I will never forget how happy and relieved my parents were to learn about dyslexia. I will always hear my mother's voice telling everyone she knew over and over "there aren't lazy, they aren't stupid, there's a reason why they can't learn to spell." Even though it was like finding a miracle cure (although one cannot ever get over dyslexia--the language lab just taught us tricks like phonetic spelling)it still made me feel like a wounded special helpless freak. But my parents were so relived. Then began a life long journey of looking up words. This all knowing poster, who must know all of this, even though he was not there, has the nerve to tell me I'm lazy. The one word I would use for that part of my childhood is "anguish."
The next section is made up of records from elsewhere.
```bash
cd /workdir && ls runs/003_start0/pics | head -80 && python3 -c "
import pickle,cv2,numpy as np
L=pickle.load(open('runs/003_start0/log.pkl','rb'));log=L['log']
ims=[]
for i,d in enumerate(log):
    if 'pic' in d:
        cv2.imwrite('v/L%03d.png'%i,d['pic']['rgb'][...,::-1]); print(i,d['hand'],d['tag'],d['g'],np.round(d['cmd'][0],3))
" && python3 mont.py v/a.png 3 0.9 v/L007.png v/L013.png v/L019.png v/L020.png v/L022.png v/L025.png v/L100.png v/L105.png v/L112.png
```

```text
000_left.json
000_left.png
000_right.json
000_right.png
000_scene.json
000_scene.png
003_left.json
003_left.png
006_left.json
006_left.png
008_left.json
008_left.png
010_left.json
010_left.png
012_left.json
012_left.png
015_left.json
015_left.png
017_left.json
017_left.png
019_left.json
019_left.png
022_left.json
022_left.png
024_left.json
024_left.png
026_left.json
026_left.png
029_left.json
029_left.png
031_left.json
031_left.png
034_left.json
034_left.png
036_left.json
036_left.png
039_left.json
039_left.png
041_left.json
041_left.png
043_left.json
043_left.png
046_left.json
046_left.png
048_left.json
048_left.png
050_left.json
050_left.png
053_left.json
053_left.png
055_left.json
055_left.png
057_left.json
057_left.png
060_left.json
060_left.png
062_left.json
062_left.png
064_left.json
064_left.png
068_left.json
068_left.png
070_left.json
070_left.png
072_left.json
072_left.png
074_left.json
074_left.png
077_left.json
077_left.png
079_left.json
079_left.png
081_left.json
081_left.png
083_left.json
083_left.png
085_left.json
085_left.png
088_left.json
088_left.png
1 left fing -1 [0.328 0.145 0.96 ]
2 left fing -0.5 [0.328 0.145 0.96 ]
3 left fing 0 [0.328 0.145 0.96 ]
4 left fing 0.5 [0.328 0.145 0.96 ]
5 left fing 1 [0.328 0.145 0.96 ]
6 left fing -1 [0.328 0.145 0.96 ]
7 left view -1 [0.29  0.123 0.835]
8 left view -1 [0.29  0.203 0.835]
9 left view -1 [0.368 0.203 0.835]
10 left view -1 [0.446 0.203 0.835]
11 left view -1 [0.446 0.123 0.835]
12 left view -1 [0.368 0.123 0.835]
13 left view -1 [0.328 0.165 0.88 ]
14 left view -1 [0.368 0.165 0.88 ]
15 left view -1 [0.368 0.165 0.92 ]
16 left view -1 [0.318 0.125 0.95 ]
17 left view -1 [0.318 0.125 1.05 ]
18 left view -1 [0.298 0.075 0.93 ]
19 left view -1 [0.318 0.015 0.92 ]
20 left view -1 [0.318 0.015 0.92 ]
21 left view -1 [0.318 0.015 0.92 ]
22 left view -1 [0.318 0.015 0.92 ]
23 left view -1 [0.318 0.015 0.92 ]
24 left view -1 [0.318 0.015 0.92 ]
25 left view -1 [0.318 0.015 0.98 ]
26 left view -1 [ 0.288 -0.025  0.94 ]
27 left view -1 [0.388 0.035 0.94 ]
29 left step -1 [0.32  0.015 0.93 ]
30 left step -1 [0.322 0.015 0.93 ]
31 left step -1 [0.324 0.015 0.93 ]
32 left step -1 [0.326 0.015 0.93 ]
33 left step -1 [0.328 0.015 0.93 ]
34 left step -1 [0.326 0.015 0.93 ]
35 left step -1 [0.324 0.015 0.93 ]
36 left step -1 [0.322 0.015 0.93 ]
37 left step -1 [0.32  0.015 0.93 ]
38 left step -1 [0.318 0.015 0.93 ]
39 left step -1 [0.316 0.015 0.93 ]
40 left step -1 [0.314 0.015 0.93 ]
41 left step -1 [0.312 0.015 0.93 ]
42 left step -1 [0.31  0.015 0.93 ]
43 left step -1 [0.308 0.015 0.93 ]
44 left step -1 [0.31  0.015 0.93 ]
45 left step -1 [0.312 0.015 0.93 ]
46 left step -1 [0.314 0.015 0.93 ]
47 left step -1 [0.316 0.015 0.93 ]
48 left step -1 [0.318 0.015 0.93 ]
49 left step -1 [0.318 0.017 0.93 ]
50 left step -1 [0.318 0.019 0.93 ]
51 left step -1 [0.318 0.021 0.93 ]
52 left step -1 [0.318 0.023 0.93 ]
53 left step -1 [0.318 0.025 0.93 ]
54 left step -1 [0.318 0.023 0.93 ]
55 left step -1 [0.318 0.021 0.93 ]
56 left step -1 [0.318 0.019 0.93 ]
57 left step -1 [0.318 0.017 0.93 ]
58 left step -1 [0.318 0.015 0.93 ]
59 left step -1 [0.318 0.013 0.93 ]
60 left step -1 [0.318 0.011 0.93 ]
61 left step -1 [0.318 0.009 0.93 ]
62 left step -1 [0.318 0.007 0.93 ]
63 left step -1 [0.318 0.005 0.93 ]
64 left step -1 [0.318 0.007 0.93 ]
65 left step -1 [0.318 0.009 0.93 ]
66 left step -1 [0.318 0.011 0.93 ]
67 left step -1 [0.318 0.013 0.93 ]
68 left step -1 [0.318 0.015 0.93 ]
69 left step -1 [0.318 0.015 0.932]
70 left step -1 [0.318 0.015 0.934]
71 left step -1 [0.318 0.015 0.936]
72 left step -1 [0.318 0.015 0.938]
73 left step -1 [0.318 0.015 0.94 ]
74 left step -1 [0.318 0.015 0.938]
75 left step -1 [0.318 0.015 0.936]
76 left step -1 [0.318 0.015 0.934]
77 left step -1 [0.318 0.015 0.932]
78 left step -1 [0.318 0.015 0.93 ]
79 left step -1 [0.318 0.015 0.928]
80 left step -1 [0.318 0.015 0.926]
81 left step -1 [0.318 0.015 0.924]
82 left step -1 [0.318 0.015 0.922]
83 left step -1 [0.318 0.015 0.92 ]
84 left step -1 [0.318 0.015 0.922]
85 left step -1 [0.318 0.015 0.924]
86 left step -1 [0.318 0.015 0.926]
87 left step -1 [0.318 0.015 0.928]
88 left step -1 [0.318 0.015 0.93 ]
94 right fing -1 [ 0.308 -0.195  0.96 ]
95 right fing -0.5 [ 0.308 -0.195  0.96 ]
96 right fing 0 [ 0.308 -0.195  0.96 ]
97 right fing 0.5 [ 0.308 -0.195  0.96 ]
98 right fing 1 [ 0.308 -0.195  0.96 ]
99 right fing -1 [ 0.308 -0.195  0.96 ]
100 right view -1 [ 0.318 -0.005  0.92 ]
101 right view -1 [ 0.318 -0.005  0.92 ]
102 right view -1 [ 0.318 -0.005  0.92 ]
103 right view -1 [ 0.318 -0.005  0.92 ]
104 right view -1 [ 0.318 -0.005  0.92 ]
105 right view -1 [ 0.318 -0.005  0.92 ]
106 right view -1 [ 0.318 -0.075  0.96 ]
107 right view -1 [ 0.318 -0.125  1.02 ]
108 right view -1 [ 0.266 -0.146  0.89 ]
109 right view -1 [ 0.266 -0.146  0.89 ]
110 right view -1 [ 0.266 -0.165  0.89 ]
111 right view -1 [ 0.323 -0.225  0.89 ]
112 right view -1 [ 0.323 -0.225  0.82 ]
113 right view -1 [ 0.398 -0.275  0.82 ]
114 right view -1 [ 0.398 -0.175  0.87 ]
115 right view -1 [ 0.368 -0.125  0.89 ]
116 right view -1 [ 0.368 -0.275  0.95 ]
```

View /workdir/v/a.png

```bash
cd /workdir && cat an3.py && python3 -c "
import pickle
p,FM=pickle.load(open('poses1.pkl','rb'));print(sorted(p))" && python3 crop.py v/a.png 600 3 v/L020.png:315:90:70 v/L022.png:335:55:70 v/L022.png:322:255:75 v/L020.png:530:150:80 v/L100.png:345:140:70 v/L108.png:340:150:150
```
The little brown shirt atheist thugs on message boards quickly discovered that spelling is a weapon to use against me. "your spelling is horrible." After a 25 post thread in which I've batted down all their arguments, here comes the stuff about spelling, like clock work. That's all they have to say so they use that like a weapon. Even after I got firefox they still say it even when there are no mistakes. I know mistakes get through but clearly its' better. But they still feel called upon to point it out. I even put up a thread saying "isn't my spelling better?" they all agreed they could tell a difference. btw I used to hypothesize when I was a child that someday they would invent a technological device like spell check that would spell for you. I was elated when I first heard of spell check.
When I first got saved I prayed that I would see Mrs. Messenger, my old Scottish Rite Language Lab teacher, so I could tell her "thanks." I'll be damned if I didn't see her in an air port just a few weeks latter! What are the odds? She lived in another part of the country by then, the odds are I would never see her again. I did thank her and told her about the prayer thing. She was really happy.
So this is why I will not post comments telling me "your spelling is horrible."